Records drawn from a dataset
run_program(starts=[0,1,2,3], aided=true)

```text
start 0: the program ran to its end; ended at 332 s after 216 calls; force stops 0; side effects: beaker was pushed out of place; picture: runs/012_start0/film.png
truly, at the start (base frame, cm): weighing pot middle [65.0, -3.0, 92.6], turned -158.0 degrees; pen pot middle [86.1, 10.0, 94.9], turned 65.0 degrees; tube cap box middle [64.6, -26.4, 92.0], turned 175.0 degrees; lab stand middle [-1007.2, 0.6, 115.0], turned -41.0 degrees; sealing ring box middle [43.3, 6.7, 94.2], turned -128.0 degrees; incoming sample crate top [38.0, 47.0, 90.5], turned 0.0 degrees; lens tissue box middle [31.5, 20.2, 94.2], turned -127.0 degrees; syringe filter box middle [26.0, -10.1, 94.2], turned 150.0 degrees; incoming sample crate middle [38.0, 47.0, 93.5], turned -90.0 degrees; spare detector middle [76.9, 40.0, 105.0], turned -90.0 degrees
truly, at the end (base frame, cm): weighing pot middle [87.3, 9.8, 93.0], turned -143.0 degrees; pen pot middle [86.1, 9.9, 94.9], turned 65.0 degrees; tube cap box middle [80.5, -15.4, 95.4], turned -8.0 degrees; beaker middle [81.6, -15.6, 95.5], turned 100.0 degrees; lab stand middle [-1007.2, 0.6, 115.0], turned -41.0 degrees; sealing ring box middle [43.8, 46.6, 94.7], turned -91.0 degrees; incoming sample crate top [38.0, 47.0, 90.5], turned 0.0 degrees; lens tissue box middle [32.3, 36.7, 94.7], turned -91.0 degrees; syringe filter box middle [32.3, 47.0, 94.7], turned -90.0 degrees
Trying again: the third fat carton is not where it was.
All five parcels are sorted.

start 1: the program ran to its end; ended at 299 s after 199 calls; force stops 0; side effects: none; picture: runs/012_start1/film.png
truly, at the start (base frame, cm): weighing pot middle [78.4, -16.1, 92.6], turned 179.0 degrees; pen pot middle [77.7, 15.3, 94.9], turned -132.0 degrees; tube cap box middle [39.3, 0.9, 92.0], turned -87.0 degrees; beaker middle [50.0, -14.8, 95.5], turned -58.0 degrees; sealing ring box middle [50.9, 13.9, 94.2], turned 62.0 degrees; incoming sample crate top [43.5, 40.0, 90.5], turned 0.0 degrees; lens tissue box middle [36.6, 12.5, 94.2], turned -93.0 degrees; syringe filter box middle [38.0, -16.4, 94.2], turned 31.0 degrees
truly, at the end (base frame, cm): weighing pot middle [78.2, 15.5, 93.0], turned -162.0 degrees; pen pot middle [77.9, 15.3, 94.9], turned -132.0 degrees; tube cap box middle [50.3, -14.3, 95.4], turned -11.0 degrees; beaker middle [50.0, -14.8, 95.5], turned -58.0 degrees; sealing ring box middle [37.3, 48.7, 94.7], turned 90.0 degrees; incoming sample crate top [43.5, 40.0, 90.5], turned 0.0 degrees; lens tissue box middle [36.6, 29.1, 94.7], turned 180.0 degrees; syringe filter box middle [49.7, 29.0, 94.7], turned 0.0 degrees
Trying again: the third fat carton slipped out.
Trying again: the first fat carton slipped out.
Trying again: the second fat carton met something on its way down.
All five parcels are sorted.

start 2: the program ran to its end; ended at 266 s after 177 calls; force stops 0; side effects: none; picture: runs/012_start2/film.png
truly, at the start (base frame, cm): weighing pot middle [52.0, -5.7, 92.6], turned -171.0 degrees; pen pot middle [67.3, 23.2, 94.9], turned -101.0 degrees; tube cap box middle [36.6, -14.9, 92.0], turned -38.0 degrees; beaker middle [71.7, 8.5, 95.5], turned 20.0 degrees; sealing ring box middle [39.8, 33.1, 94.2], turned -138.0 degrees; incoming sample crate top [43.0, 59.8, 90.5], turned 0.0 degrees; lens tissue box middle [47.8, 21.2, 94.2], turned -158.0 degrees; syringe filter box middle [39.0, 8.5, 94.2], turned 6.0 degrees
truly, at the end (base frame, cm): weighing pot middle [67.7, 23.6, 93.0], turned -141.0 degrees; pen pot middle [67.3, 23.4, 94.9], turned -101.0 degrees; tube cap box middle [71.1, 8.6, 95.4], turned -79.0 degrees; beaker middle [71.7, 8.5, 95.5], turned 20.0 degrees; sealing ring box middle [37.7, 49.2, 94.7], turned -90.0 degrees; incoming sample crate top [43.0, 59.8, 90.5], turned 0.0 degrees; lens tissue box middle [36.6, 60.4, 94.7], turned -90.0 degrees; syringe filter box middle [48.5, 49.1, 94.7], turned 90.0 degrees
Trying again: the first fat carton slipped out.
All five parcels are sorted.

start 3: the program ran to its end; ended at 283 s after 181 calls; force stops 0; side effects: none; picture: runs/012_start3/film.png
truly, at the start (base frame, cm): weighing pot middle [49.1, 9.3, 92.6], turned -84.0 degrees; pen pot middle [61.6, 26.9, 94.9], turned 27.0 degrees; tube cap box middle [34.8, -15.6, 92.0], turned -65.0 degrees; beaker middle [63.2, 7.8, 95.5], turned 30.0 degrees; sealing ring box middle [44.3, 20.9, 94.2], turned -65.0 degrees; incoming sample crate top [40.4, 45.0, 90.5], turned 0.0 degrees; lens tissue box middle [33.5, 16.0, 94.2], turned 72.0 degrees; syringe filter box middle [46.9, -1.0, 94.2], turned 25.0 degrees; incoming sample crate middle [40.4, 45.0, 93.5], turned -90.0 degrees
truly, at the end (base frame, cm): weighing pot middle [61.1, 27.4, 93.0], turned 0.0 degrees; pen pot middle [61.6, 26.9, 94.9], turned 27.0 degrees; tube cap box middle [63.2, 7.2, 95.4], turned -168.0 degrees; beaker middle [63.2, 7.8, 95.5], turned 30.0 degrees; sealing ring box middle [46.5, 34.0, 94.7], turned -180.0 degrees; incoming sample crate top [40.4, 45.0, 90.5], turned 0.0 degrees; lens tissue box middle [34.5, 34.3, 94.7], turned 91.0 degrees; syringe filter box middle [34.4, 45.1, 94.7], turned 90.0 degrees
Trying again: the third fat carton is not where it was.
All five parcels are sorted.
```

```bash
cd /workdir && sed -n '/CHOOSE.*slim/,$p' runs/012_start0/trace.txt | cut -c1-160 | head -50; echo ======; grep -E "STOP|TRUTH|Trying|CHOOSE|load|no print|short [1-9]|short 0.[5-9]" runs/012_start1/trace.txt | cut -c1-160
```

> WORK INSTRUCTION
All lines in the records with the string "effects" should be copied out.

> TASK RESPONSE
start 0: the program ran to its end; ended at 332 s after 216 calls; force stops 0; side effects: beaker was pushed out of place; picture: runs/012_start0/film.png
start 1: the program ran to its end; ended at 299 s after 199 calls; force stops 0; side effects: none; picture: runs/012_start1/film.png
start 2: the program ran to its end; ended at 266 s after 177 calls; force stops 0; side effects: none; picture: runs/012_start2/film.png
start 3: the program ran to its end; ended at 283 s after 181 calls; force stops 0; side effects: none; picture: runs/012_start3/film.png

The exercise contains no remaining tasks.